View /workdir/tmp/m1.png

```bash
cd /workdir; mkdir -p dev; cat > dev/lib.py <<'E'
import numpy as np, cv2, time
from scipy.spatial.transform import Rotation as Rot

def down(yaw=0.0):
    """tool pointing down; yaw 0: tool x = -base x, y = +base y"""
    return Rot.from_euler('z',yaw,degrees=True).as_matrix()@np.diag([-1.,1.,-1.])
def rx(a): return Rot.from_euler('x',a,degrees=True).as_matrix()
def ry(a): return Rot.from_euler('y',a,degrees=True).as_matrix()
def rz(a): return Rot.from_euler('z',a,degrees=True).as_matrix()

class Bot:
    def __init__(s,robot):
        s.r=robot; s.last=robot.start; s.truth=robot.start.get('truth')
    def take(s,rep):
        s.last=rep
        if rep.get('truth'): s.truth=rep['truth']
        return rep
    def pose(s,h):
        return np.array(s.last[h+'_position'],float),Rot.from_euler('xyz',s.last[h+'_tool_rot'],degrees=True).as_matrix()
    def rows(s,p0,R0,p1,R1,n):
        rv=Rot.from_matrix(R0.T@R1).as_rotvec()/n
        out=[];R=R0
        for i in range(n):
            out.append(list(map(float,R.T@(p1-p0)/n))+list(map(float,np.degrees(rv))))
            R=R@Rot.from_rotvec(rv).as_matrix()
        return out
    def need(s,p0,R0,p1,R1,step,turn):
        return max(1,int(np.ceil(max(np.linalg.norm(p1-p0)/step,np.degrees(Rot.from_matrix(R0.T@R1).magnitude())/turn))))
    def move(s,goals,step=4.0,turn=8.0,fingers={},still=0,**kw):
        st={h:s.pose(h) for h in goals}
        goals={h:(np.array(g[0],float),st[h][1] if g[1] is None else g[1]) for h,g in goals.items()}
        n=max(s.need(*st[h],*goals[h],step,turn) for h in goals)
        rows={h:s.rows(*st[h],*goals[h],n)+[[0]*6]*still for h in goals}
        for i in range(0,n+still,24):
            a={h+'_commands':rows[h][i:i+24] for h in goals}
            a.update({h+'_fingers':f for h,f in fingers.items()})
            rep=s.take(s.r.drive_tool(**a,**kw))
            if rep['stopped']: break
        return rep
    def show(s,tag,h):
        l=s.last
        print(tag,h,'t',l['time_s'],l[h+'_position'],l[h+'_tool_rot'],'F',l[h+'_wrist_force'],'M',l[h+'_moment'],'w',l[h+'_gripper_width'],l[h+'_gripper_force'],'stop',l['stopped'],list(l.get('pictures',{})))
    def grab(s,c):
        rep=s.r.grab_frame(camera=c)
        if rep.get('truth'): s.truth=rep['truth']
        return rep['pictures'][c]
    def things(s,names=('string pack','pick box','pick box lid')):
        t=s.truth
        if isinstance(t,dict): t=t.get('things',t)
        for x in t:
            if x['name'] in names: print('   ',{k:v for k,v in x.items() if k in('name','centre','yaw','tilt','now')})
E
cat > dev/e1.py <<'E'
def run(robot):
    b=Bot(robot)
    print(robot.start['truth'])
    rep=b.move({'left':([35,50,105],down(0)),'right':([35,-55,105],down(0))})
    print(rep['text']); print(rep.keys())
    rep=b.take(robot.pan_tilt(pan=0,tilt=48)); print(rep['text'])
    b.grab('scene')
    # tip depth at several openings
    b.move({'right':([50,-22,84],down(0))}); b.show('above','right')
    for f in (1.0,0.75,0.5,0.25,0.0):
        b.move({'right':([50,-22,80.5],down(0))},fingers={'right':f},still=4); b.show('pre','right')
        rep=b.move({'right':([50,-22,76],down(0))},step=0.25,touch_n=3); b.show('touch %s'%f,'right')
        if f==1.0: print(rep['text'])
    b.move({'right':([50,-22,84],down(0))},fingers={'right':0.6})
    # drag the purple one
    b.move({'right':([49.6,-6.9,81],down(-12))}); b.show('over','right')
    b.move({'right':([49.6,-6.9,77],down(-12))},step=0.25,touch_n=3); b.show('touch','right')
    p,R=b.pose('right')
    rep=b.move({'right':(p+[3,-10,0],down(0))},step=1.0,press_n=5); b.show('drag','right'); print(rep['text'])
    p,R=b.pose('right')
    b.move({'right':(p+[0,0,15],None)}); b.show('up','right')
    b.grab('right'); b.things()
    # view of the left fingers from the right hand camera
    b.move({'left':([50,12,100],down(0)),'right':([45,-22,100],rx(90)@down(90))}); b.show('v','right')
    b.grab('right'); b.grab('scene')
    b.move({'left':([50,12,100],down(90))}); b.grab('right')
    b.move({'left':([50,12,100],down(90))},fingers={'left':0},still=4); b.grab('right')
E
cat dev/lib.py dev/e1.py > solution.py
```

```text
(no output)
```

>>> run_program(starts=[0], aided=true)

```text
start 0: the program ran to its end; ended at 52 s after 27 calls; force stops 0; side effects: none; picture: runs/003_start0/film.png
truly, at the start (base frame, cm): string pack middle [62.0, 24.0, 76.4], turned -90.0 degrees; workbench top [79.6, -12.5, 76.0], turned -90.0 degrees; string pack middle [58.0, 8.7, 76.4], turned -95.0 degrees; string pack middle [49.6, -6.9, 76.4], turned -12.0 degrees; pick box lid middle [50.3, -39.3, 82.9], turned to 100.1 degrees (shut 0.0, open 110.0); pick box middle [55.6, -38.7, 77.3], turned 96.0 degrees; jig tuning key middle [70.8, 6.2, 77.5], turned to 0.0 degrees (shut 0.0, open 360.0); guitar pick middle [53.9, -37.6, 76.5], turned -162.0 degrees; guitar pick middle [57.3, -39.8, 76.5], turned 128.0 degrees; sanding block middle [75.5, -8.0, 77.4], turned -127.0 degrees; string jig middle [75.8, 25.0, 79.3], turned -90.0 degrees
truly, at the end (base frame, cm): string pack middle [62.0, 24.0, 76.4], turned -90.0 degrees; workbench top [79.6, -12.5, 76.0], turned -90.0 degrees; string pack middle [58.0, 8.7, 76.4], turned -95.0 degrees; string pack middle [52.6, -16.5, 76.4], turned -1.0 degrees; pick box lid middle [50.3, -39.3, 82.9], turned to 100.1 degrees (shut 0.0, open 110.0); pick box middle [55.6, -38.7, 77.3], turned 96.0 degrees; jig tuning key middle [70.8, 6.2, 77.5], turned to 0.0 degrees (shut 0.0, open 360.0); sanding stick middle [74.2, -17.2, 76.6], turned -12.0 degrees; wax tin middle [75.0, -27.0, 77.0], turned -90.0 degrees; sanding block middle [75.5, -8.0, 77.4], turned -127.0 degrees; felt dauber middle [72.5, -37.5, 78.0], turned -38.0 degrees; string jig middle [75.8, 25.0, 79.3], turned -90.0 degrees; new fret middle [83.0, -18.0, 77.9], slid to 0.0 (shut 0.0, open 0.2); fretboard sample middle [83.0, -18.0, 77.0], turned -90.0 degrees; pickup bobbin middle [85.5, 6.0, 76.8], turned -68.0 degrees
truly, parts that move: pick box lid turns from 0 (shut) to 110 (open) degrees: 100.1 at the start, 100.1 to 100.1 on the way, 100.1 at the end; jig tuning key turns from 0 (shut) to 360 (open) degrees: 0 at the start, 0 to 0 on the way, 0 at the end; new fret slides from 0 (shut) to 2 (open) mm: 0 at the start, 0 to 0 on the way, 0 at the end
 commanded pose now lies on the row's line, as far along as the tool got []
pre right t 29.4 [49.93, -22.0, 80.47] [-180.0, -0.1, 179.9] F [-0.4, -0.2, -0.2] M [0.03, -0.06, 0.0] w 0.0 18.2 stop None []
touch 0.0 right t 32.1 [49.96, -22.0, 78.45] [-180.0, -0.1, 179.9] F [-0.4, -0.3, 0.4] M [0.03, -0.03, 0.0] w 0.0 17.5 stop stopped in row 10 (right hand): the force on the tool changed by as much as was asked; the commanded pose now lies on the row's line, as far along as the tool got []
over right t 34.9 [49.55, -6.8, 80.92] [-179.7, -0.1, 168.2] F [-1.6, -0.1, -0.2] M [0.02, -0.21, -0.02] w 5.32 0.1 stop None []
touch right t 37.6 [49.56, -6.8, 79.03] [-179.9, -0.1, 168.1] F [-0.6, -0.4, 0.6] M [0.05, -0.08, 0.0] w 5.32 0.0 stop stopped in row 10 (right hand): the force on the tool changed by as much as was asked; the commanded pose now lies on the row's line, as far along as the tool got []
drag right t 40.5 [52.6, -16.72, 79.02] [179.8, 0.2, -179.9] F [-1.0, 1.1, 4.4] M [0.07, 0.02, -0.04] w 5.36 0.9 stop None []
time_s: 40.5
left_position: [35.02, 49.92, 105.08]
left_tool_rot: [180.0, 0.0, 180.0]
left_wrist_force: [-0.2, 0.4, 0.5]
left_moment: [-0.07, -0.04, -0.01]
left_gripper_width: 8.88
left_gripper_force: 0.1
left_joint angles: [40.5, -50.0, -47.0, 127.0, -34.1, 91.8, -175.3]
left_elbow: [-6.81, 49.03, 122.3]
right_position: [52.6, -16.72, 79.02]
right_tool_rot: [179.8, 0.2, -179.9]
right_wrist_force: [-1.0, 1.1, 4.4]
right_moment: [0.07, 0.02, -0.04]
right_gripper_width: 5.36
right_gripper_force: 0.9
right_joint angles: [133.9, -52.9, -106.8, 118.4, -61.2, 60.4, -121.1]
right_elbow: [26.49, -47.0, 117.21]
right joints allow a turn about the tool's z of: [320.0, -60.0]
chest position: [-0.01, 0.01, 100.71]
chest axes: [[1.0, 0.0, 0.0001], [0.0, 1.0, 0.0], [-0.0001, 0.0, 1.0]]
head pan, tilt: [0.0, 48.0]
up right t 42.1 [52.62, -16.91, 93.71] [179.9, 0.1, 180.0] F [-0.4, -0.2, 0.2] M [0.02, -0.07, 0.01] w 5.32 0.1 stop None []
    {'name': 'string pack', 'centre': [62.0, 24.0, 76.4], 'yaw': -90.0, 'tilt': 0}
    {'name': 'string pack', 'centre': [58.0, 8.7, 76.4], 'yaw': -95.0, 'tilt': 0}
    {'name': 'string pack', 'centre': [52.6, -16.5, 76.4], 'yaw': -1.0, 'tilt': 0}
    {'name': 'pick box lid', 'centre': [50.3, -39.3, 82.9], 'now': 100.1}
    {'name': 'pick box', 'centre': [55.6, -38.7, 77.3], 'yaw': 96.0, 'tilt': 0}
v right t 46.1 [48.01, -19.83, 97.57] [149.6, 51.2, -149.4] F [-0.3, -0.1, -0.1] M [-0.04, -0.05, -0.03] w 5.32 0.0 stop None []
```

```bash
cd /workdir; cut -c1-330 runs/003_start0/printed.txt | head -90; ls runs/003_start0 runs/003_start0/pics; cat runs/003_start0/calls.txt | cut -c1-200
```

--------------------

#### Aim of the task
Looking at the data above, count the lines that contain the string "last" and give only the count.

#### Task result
4